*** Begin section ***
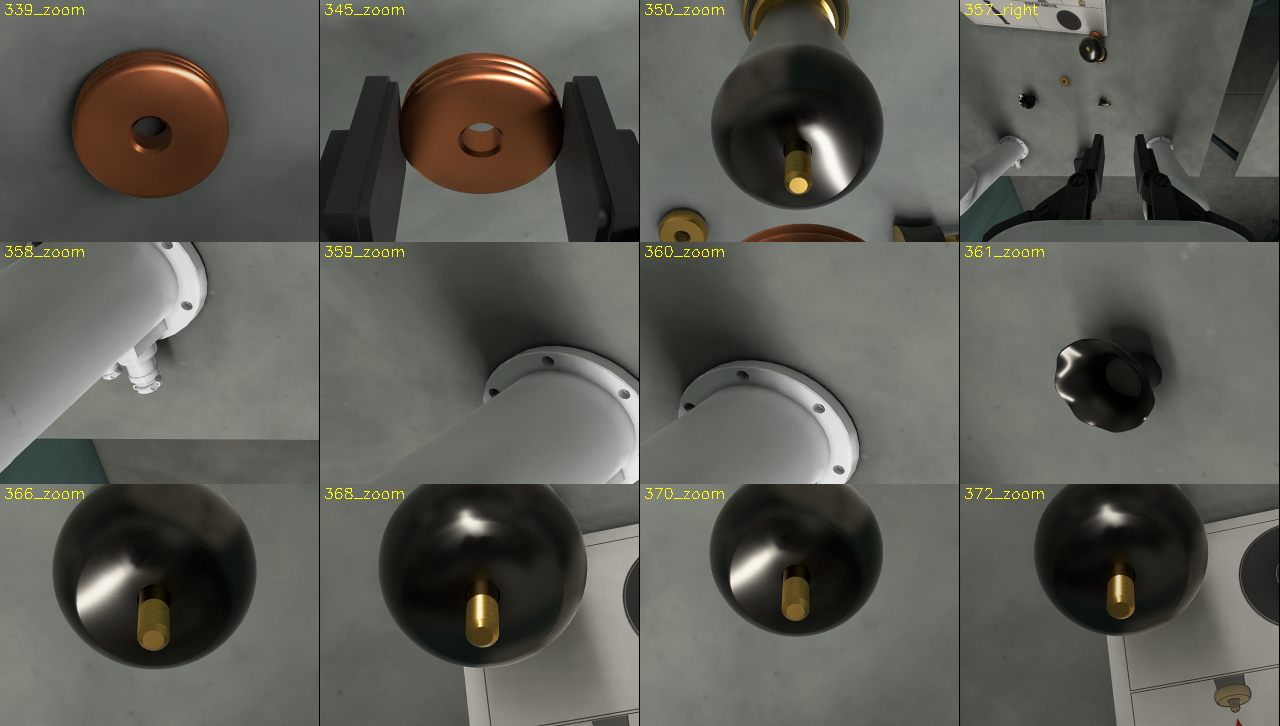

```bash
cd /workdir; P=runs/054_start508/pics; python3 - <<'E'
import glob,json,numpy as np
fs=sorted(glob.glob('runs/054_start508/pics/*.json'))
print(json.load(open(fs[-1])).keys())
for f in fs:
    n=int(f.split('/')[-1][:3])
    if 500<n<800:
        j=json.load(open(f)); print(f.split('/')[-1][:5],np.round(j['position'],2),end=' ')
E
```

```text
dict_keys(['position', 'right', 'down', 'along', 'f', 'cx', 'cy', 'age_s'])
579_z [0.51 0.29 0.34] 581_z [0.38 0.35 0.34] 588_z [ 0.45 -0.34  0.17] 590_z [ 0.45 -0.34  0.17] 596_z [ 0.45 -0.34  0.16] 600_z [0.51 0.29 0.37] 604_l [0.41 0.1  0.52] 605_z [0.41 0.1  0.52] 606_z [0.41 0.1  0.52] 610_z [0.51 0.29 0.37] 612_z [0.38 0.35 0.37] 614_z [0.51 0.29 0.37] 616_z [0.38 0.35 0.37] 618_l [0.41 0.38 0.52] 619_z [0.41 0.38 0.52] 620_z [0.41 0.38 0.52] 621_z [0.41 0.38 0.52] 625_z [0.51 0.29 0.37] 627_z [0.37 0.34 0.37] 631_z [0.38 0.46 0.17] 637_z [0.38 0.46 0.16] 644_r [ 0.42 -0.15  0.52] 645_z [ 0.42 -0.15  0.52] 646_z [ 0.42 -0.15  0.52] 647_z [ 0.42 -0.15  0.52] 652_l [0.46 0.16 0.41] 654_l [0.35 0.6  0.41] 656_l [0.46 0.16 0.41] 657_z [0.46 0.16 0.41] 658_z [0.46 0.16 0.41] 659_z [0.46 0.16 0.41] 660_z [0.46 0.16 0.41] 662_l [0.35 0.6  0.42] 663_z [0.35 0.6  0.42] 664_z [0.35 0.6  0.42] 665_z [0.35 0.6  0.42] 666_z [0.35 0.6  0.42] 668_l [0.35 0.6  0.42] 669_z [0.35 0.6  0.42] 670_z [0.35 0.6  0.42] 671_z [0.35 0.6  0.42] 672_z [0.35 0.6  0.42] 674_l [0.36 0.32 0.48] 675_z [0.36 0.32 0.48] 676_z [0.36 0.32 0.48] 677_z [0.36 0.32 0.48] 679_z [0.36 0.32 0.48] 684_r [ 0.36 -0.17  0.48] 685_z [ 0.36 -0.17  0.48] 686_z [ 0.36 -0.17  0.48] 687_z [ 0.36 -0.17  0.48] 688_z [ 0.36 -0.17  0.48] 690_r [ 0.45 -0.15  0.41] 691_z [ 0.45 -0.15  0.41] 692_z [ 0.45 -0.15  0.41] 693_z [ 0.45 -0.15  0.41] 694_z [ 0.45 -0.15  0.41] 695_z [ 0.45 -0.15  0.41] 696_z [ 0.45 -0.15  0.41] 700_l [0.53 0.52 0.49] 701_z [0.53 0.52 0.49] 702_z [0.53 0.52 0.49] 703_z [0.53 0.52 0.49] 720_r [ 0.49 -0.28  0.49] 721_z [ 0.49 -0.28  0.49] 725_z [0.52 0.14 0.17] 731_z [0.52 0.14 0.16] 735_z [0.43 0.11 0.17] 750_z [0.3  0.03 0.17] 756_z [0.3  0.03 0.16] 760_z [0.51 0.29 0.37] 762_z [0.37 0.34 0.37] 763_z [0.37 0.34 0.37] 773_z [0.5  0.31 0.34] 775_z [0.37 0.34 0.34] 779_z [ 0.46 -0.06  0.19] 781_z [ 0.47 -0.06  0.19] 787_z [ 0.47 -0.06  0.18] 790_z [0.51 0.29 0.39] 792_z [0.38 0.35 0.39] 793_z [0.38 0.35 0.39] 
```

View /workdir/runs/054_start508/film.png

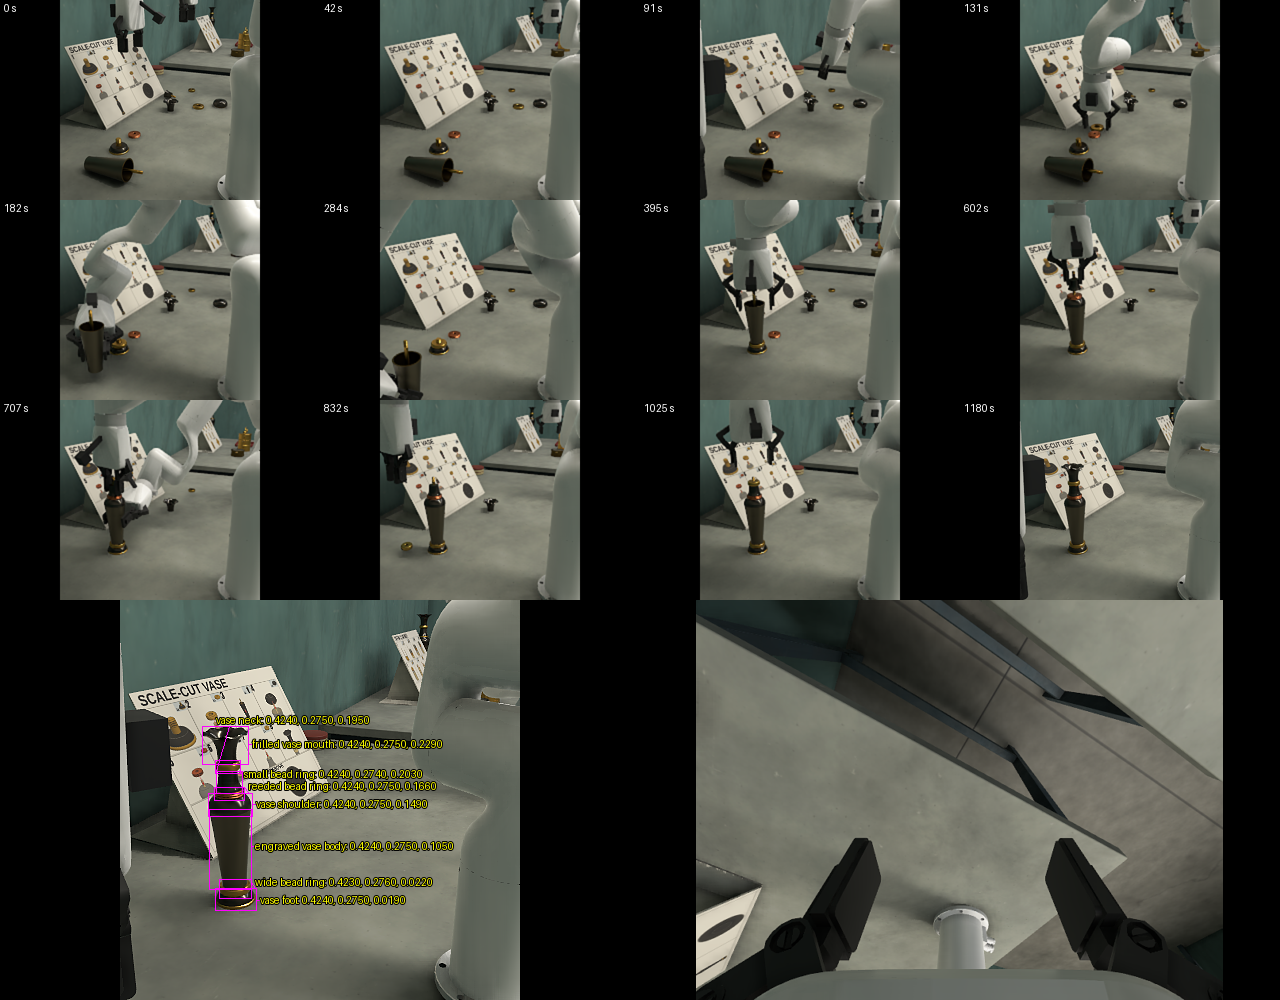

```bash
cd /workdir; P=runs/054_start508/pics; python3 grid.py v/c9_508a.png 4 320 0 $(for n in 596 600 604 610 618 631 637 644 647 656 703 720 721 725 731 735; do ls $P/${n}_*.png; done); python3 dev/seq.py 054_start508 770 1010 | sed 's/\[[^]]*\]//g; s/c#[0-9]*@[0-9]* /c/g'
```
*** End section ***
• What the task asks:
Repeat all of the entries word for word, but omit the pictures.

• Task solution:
```bash
cd /workdir; P=runs/054_start508/pics; python3 - <<'E'
import glob,json,numpy as np
fs=sorted(glob.glob('runs/054_start508/pics/*.json'))
print(json.load(open(fs[-1])).keys())
for f in fs:
    n=int(f.split('/')[-1][:3])
    if 500<n<800:
        j=json.load(open(f)); print(f.split('/')[-1][:5],np.round(j['position'],2),end=' ')
E
```

```text
dict_keys(['position', 'right', 'down', 'along', 'f', 'cx', 'cy', 'age_s'])
579_z [0.51 0.29 0.34] 581_z [0.38 0.35 0.34] 588_z [ 0.45 -0.34  0.17] 590_z [ 0.45 -0.34  0.17] 596_z [ 0.45 -0.34  0.16] 600_z [0.51 0.29 0.37] 604_l [0.41 0.1  0.52] 605_z [0.41 0.1  0.52] 606_z [0.41 0.1  0.52] 610_z [0.51 0.29 0.37] 612_z [0.38 0.35 0.37] 614_z [0.51 0.29 0.37] 616_z [0.38 0.35 0.37] 618_l [0.41 0.38 0.52] 619_z [0.41 0.38 0.52] 620_z [0.41 0.38 0.52] 621_z [0.41 0.38 0.52] 625_z [0.51 0.29 0.37] 627_z [0.37 0.34 0.37] 631_z [0.38 0.46 0.17] 637_z [0.38 0.46 0.16] 644_r [ 0.42 -0.15  0.52] 645_z [ 0.42 -0.15  0.52] 646_z [ 0.42 -0.15  0.52] 647_z [ 0.42 -0.15  0.52] 652_l [0.46 0.16 0.41] 654_l [0.35 0.6  0.41] 656_l [0.46 0.16 0.41] 657_z [0.46 0.16 0.41] 658_z [0.46 0.16 0.41] 659_z [0.46 0.16 0.41] 660_z [0.46 0.16 0.41] 662_l [0.35 0.6  0.42] 663_z [0.35 0.6  0.42] 664_z [0.35 0.6  0.42] 665_z [0.35 0.6  0.42] 666_z [0.35 0.6  0.42] 668_l [0.35 0.6  0.42] 669_z [0.35 0.6  0.42] 670_z [0.35 0.6  0.42] 671_z [0.35 0.6  0.42] 672_z [0.35 0.6  0.42] 674_l [0.36 0.32 0.48] 675_z [0.36 0.32 0.48] 676_z [0.36 0.32 0.48] 677_z [0.36 0.32 0.48] 679_z [0.36 0.32 0.48] 684_r [ 0.36 -0.17  0.48] 685_z [ 0.36 -0.17  0.48] 686_z [ 0.36 -0.17  0.48] 687_z [ 0.36 -0.17  0.48] 688_z [ 0.36 -0.17  0.48] 690_r [ 0.45 -0.15  0.41] 691_z [ 0.45 -0.15  0.41] 692_z [ 0.45 -0.15  0.41] 693_z [ 0.45 -0.15  0.41] 694_z [ 0.45 -0.15  0.41] 695_z [ 0.45 -0.15  0.41] 696_z [ 0.45 -0.15  0.41] 700_l [0.53 0.52 0.49] 701_z [0.53 0.52 0.49] 702_z [0.53 0.52 0.49] 703_z [0.53 0.52 0.49] 720_r [ 0.49 -0.28  0.49] 721_z [ 0.49 -0.28  0.49] 725_z [0.52 0.14 0.17] 731_z [0.52 0.14 0.16] 735_z [0.43 0.11 0.17] 750_z [0.3  0.03 0.17] 756_z [0.3  0.03 0.16] 760_z [0.51 0.29 0.37] 762_z [0.37 0.34 0.37] 763_z [0.37 0.34 0.37] 773_z [0.5  0.31 0.34] 775_z [0.37 0.34 0.34] 779_z [ 0.46 -0.06  0.19] 781_z [ 0.47 -0.06  0.19] 787_z [ 0.47 -0.06  0.18] 790_z [0.51 0.29 0.39] 792_z [0.38 0.35 0.39] 793_z [0.38 0.35 0.39] 
```

View /workdir/runs/054_start508/film.png


```bash
cd /workdir; P=runs/054_start508/pics; python3 grid.py v/c9_508a.png 4 320 0 $(for n in 596 600 604 610 618 631 637 644 647 656 703 720 721 725 731 735; do ls $P/${n}_*.png; done); python3 dev/seq.py 054_start508 770 1010 | sed 's/\[[^]]*\]//g; s/c#[0-9]*@[0-9]* /c/g'
```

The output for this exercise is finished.